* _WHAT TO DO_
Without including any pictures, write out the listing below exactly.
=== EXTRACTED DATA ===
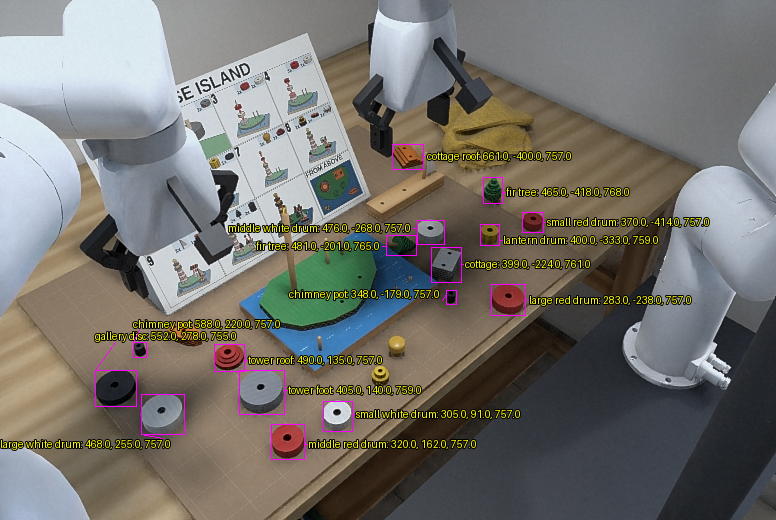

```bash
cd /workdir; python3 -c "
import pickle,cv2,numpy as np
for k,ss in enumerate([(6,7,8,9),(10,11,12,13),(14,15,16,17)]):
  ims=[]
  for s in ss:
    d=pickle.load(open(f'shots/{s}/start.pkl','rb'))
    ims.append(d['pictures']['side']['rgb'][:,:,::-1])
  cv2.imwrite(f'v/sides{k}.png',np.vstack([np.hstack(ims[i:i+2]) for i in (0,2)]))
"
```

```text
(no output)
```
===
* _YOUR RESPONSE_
```bash
cd /workdir; python3 -c "
import pickle,cv2,numpy as np
for k,ss in enumerate([(6,7,8,9),(10,11,12,13),(14,15,16,17)]):
  ims=[]
  for s in ss:
    d=pickle.load(open(f'shots/{s}/start.pkl','rb'))
    ims.append(d['pictures']['side']['rgb'][:,:,::-1])
  cv2.imwrite(f'v/sides{k}.png',np.vstack([np.hstack(ims[i:i+2]) for i in (0,2)]))
"
```

```text
(no output)
```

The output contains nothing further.